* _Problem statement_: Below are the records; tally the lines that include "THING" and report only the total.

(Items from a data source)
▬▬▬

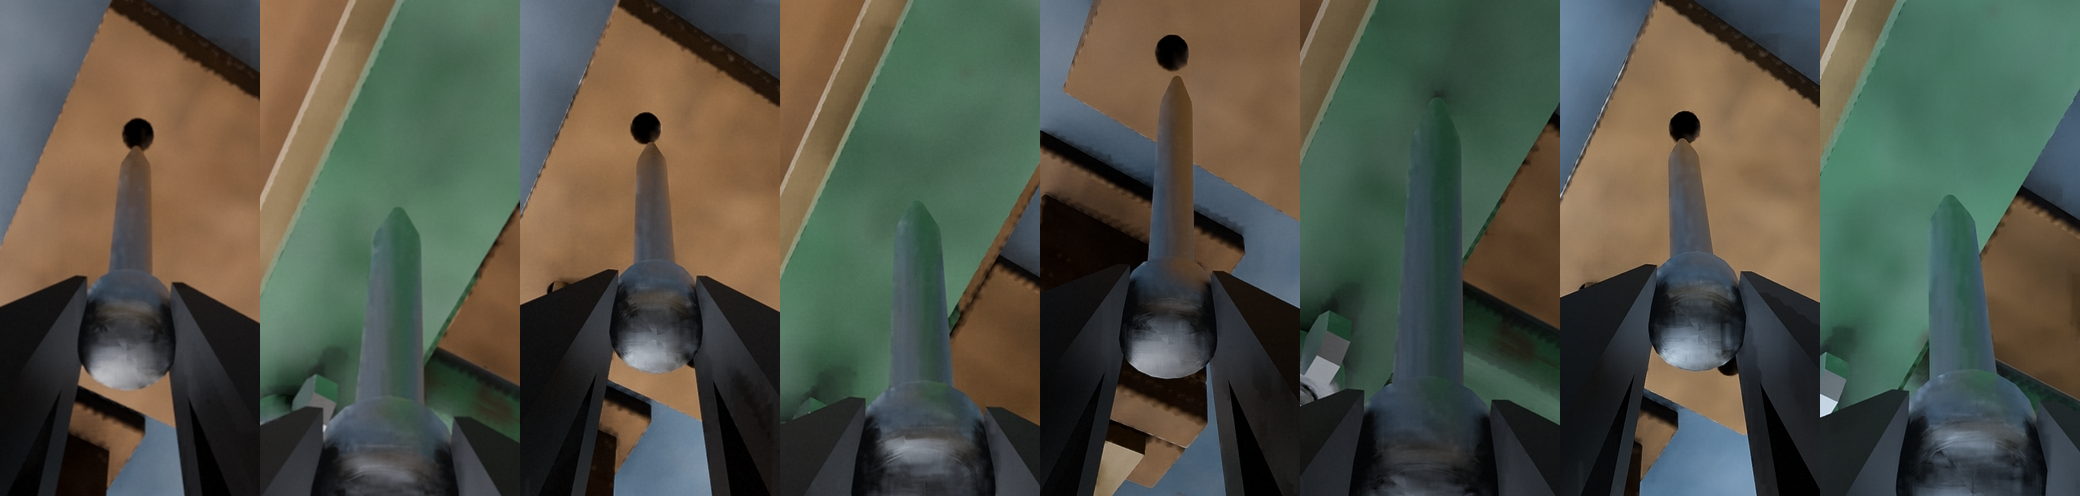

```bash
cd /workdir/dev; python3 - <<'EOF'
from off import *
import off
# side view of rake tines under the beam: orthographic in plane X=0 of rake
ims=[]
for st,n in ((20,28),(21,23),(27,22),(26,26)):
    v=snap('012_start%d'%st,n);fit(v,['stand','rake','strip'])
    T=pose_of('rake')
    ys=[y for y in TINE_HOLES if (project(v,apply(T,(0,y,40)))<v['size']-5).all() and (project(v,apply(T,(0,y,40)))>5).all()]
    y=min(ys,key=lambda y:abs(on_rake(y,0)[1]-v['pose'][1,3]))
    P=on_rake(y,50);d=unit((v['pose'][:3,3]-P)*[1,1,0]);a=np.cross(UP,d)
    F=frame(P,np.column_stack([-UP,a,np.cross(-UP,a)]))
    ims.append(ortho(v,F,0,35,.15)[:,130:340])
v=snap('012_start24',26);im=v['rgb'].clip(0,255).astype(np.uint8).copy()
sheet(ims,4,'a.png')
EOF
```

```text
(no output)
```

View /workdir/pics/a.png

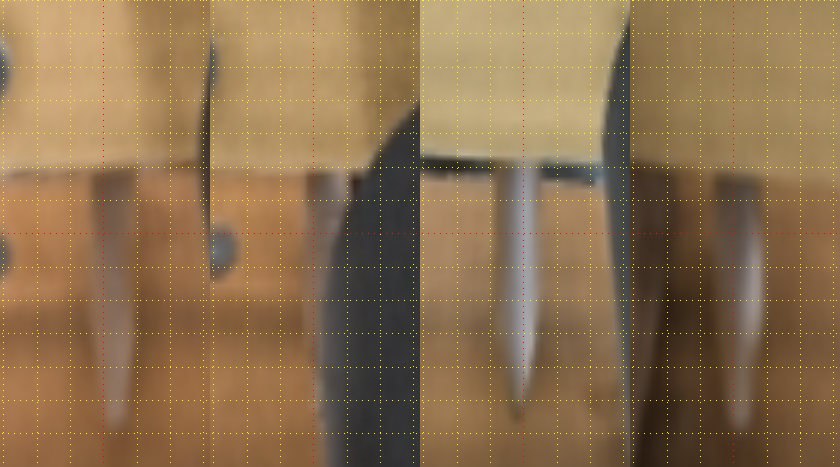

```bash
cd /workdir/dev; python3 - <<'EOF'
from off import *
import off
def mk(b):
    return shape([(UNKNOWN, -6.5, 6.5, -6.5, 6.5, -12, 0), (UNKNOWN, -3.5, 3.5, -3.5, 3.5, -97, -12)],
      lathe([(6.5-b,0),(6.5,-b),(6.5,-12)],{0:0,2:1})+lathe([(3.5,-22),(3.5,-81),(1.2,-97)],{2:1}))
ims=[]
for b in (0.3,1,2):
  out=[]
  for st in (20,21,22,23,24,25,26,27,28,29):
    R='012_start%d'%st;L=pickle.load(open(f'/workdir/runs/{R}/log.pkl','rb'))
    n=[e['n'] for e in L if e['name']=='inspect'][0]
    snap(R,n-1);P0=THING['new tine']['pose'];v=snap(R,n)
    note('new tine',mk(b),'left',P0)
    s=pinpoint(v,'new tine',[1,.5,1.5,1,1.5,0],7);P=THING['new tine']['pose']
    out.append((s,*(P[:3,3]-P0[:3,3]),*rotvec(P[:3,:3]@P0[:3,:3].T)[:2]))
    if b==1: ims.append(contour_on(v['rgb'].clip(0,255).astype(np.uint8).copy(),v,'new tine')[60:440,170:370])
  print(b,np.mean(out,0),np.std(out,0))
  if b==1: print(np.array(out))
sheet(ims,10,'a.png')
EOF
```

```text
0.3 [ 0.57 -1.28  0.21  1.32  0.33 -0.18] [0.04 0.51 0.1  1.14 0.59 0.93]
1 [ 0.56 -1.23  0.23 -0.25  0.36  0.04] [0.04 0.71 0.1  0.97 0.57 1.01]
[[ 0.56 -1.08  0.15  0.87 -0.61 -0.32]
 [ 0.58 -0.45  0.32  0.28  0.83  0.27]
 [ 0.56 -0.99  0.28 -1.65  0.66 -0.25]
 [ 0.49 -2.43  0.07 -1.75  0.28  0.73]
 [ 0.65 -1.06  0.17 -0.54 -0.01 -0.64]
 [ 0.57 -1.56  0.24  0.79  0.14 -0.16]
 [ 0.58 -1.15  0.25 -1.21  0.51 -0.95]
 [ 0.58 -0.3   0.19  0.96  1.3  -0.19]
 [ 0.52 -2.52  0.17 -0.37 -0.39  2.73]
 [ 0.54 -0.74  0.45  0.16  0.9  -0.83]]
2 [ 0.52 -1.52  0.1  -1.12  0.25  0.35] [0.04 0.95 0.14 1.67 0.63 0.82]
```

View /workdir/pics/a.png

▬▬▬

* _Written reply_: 2